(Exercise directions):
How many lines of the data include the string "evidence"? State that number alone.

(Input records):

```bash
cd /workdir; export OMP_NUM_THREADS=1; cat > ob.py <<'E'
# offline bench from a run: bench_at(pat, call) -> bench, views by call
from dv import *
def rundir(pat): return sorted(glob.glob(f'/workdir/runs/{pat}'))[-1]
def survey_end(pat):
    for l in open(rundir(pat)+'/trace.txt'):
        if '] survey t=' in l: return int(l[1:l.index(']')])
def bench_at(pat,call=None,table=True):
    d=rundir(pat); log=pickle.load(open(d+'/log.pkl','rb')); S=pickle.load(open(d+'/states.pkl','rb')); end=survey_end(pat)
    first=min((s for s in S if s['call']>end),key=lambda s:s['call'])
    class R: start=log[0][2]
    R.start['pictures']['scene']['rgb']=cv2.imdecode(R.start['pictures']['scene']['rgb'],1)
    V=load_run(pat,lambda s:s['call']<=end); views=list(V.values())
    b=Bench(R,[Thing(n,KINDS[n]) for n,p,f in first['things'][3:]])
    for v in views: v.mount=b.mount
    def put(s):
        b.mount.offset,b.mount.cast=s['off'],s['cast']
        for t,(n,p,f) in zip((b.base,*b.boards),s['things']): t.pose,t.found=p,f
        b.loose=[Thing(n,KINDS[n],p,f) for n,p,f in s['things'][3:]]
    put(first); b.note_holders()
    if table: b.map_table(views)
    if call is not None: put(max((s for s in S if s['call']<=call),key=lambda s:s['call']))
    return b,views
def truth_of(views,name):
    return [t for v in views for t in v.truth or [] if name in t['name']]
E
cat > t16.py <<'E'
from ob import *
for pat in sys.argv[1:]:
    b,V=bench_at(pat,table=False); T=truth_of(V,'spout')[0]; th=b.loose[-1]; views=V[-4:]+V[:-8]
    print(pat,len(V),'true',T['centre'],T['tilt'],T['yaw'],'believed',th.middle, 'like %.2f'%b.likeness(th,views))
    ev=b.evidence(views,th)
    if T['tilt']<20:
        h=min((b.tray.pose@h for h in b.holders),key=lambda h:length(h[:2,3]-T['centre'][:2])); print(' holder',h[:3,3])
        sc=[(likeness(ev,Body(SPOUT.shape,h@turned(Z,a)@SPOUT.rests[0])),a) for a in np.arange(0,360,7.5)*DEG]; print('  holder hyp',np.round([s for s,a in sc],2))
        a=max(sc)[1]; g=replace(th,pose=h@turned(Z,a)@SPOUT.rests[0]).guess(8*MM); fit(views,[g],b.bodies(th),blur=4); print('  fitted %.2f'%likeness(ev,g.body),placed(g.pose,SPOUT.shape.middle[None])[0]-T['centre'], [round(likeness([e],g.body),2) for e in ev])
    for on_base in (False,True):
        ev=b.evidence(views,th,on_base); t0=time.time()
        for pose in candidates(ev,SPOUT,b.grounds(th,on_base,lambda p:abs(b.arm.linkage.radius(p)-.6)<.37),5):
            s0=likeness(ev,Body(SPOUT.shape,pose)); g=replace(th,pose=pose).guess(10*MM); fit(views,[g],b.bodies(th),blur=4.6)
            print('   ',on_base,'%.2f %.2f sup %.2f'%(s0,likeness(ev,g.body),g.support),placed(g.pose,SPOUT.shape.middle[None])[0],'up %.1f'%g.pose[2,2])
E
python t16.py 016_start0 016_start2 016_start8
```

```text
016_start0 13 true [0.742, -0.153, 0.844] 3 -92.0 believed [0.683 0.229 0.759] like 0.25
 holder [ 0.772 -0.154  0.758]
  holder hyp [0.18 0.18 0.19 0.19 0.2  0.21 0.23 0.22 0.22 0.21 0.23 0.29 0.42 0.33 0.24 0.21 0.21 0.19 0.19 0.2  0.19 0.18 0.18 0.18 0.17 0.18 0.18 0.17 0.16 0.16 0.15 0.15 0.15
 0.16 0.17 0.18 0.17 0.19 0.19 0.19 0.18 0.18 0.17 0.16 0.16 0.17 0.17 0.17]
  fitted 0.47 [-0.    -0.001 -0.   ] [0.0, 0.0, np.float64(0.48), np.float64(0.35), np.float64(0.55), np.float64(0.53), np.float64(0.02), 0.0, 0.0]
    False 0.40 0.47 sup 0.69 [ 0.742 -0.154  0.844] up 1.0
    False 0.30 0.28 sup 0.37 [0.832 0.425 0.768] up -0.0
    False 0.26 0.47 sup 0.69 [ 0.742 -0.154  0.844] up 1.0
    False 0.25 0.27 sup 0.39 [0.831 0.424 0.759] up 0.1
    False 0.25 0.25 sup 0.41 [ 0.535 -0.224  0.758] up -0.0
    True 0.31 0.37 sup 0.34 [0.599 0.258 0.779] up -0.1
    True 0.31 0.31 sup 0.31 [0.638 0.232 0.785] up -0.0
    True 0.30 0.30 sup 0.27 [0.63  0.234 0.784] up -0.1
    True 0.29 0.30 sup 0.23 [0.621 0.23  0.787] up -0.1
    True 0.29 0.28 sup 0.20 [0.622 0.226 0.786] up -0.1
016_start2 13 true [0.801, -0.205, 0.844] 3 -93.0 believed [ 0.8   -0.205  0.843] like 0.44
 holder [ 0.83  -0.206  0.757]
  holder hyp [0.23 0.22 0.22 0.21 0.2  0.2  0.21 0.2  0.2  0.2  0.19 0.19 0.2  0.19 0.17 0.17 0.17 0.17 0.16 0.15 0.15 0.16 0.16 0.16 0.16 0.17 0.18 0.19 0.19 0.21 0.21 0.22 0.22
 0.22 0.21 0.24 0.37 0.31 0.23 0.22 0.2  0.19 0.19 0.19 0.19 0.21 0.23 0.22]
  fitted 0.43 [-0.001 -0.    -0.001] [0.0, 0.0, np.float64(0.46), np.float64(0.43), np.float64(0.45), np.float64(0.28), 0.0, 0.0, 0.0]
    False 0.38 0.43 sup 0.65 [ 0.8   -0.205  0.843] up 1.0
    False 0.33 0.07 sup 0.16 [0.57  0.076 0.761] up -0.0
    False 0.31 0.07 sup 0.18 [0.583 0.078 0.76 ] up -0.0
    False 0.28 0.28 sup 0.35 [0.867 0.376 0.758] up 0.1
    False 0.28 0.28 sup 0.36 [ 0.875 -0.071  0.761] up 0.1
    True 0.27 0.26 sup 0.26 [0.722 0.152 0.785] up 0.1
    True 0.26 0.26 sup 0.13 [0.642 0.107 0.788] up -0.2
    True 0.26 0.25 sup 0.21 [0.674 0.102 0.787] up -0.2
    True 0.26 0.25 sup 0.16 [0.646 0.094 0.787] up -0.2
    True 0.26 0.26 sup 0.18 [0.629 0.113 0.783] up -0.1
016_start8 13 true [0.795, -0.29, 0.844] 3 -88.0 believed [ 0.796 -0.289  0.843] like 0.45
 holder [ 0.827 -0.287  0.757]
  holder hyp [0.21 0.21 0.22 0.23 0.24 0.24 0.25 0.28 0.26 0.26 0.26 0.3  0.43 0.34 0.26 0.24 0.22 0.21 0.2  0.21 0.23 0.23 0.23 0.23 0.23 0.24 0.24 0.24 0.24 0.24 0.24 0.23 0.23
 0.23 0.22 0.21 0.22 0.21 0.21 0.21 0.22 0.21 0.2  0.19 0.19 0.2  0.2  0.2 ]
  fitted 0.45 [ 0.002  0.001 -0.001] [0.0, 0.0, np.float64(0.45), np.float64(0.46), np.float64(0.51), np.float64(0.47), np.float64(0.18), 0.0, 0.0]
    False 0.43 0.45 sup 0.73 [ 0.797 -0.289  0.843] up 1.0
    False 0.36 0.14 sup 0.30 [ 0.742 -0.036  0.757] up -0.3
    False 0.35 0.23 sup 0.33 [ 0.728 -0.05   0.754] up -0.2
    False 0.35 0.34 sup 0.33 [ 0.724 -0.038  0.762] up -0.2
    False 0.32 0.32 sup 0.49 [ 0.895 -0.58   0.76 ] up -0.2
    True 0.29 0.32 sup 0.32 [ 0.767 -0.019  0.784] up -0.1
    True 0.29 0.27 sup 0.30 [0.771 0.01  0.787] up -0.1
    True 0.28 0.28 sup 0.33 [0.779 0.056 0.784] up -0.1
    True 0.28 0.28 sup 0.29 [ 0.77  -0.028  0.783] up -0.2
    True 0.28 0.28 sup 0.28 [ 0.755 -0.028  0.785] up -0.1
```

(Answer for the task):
2